Biden’s trip to Wisconsin—the second in recent weeks—came a week after more than 8% of primary voters in the state cast “uninstructed” ballots in protest of his approach to the Israel-Hamas war. He still enjoyed a commanding victory in the Democratic primary, winning out with a higher percentage of the vote than Donald Trump did in the Republican primary. To Democrats, this signaled that the party is more unified behind Biden than the GOP is around Trump, who ceded nearly 13% of the vote to Nikki Haley, even a whole month after she suspended her candidacy. “On the Republican side, we saw voters rejecting Trump for who he is,” says Ben Wikler, chair of the Wisconsin Democratic Party. On the Democratic side, there’s “a much higher level of unity among Democrats. And the protests were based around a current policy, where the president’s objective is to reach a just and enduring peace in the Middle East, which is exactly what the protest voters are calling for.”

“We have a much more addressable challenge on the Democratic side,” Wikler tells me.

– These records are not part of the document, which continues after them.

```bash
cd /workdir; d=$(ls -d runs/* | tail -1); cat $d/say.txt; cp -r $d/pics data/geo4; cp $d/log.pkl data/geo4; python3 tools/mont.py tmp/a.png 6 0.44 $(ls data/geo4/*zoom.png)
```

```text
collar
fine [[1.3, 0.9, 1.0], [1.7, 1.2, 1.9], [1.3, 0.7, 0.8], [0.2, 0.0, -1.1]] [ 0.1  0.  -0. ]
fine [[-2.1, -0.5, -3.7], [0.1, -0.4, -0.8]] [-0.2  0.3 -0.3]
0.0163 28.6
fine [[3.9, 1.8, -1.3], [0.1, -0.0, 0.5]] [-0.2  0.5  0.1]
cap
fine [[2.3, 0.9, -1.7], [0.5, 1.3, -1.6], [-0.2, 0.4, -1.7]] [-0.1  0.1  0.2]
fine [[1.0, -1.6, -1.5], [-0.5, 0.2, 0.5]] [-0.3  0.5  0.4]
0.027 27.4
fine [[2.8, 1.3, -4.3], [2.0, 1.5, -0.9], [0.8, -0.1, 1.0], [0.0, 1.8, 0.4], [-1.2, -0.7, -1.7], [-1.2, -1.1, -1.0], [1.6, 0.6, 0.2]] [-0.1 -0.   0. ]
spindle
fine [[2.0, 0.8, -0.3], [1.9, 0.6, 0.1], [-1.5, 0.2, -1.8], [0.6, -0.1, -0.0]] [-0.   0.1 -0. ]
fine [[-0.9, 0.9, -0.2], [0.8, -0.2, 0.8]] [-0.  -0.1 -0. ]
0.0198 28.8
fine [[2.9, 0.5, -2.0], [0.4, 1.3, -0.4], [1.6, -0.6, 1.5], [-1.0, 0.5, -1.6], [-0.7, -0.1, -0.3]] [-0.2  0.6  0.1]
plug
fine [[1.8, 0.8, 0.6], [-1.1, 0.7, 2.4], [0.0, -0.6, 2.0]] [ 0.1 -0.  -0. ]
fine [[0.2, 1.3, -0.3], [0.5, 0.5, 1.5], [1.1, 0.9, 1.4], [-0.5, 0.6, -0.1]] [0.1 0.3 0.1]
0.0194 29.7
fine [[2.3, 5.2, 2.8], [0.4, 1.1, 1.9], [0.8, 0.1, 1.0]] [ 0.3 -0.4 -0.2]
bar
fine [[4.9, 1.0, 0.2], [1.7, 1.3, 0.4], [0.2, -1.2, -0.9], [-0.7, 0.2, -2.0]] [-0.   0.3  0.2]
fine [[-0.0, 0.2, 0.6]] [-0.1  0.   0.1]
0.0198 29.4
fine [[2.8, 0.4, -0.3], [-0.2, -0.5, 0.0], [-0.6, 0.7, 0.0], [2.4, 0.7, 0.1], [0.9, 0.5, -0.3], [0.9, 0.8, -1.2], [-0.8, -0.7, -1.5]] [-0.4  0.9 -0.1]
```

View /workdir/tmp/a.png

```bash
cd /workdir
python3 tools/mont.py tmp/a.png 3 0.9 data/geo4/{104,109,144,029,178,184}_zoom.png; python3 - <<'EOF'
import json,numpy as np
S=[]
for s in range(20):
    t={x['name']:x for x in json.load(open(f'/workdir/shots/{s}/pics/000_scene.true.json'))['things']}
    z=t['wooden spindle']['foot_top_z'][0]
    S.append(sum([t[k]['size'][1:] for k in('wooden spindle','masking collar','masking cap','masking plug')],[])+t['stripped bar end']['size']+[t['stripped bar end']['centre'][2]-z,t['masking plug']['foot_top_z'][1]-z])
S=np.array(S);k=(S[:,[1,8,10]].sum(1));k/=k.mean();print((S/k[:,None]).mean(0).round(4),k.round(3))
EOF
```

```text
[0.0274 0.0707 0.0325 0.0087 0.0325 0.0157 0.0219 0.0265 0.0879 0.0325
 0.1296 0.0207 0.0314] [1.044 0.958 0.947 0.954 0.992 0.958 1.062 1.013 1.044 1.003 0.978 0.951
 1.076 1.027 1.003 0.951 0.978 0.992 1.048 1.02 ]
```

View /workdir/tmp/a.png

But it’s still a significant challenge. Wisconsin’s protest vote last week more than doubled the margin of Biden’s narrow 2020 victory. In Madison, the college town and liberal bastion that Biden visited Monday, the “uninstructed” share was even higher. According to The Daily Cardinal, a student newspaper at the University of Wisconsin-Madison, results in 20 wards on or near the campus nearly quadrupled the state average. The “uninstructed” vote in the Badger State didn’t quite rise to the level of the “uncommitted” vote in Michigan, another battleground, which is home to the largest percentage of Arab Americans of any state in the country. Yet it underscored a major vulnerability for Biden’s reelection campaign—particularly among younger voters, a majority of whom appear to disagree with his mostly steadfast support for Israel.

It’s hard to overstate the importance of Wisconsin to Biden’s reelection bid; the state proved decisive to Trump in 2016 and to Biden in 2020. But it’s also part of the “blue wall” in the Midwest that the president is counting on this fall—in what is likely to be an even closer election than last cycle. “Wisconsin is the must-win state in American politics,” Wikler says.

Democrats have had some cause for celebration there recently: Biden turned the state blue again in 2020. Voters in the 2022 midterms also reelected Democratic governor Tony Evers, whom the president Monday described as “one of the best governors in the United States.” And, in 2023, the Wisconsin Supreme Court—which got a liberal majority after the election of Janet Protasiewicz months earlier—struck down the partisan gerrymander that Republican Scott Walker, the state’s former governor, signed in 2011. “It is a new day in Wisconsin,” Evers later said of that ruling.

But Trump, seeking to replicate his 2016 upset there, has set his sights on the state: The GOP is hosting its convention this summer in Milwaukee, Wisconsin’s largest city. He has run even with—and in many cases has led—Biden in polls of state voters. And last week, the day of the state’s primary, he held a rally in Green Bay, where he continued to spread lies about the 2020 election that fueled both a fake-elector plot to throw out Biden’s win as well as a partisan “audit” into the results that dragged well into 2022. “We won this state by a lot,” Trump insisted from the rally stage last week.

It’s hard to imagine that Trump’s timeworn grievances from 2020 will win over a majority of 2024 swing-state voters, who have proven to be more animated by the issues Biden has made central to his campaign—including abortion rights, democracy, and shoring up the middle class. “Trump is far out of step with the people of Wisconsin,” says Brianna Johnson, Wisconsin communications director for the Biden campaign. Still, the matchup is almost certain to be a nail-biter. The state is “gonna split down the middle,” a Biden supporter, hoping to get a glimpse of the president in Madison on Monday, predicted, as a man waved a Trump flag from the bed of a pick-up truck in the parking lot. Even a relatively small number of defections from Biden’s 2020 coalition in a battleground like Wisconsin could upend his prospects.